在日本及其他遠東國家,修習箭術或其他藝術并非為了某種現實的功用,也不是為了純粹的審美愉悅,而是為了訓練心智,使其觸及終極的現實。因此,練習箭術不為射中靶心,揮劍不為擊倒對手,舞者也不只是為了有節奏地擺動身體,這一切都是為了協調意識與潛意識。

要成為真正的箭術大師,僅有技術性的知識是不夠的。他必須擁有超越技術的,從潛意識中生發出來的“無藝之藝”。

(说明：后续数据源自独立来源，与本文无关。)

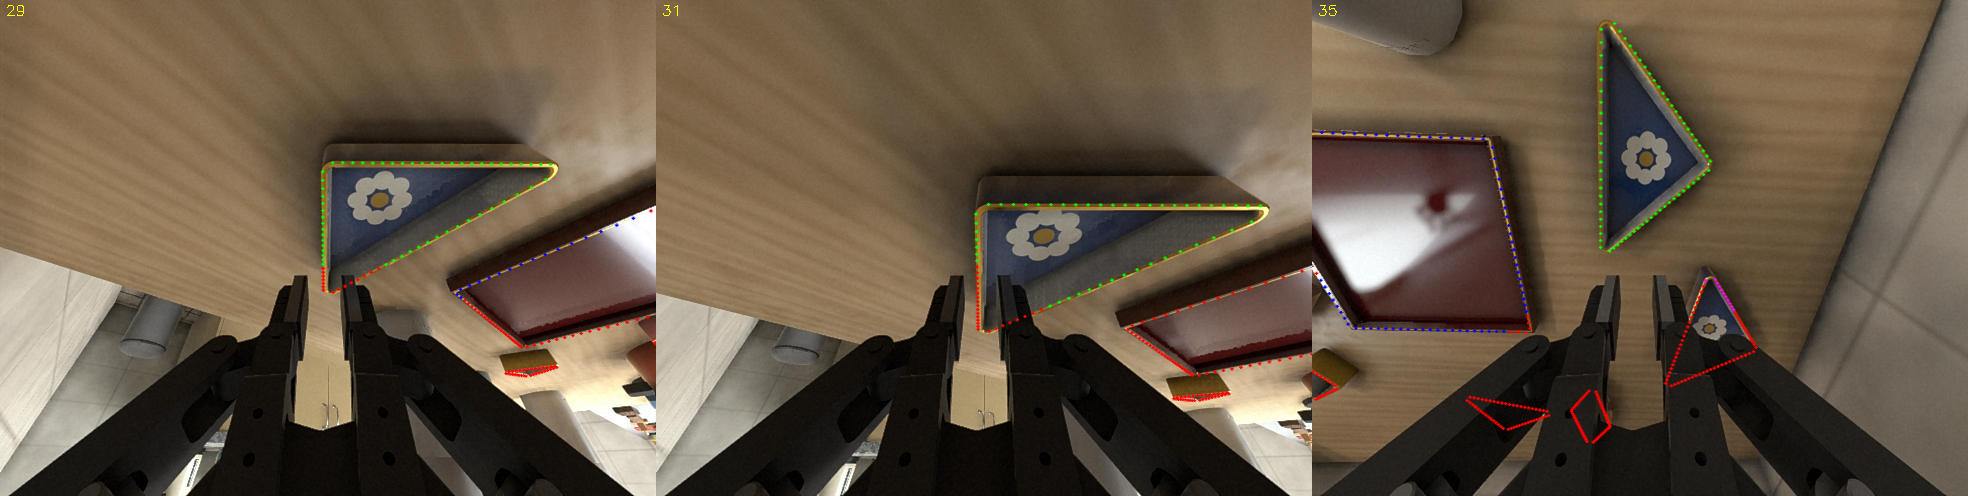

就箭術而言,射手與目標不再是兩個對立的事物,而是一個整體。射手不應將自己作為一個要射中對面箭靶的人。然而這種無念的境界只可能在他全然虛空、放下自我時才能達到,他需諳熟技巧并與其完美合一。

這完全不同于精進箭術過程中可以達成的其他方面的進步,這屬于一種非同尋常的境界,被稱為“開悟”。它是一種直覺,但與通常意義上的直覺不同,我愿稱其為“般若[2]直覺”(prajna-Intuition)。般若是“超越的智慧”。但即便如此也不能詮釋“般若”一詞所涵蓋的微妙之處,因為般若是一種可以立刻掌握事物整體性與個體性的直覺。無須冥想即可體會到“零即是無窮,無窮即是零”。這并不是符號或數學意義上的概念,而是一種直接的感受和體驗。

因此,從心理學的角度來講,開悟[3]是一種超越自我界限的境界;從邏輯學的角度來講,它是對肯定與否定之綜合的洞察;從形而上學的角度來講,它是對“存在即成為、成為即存在”的直觀認知。

禪與其他所有宗教、哲學或神秘學的教義之間最顯著的區別在于,它從未隱沒于我們的日常生活中。雖然它實用且具體,但它包含著某種超脫于世俗污穢和混亂不安的能量。

在此,我們來談談禪與射箭以及其他藝術,諸如劍道、花道、茶道、舞蹈和繪畫等之間的關系。

正如馬祖禪師[4]所說,禪是“平常心”。“平常心”不過就是“累了就睡,餓了就吃”。一旦我們開始思考、琢磨、構建意義,那么原本潛意識的慣性就會隱去,思考開始浮現。我們吃飯不再是真正的吃飯,睡覺也不再是真正的睡覺。箭雖已射出,卻不再是直奔箭靶,而箭靶也并非立在原地。人類是思考的動物,但是人類的偉大成就往往是在“不思量”的狀態下達成的。人必須通過經年累月的忘我修行才能達到“童稚”的狀態。在這種狀態中,人們不思考地思考著。他的思考像從空中滴落的雨,像海上的波濤,像閃耀夜空的星辰,像在春風中搖曳的綠葉。的確,他就是雨、波濤、星辰和綠葉本身。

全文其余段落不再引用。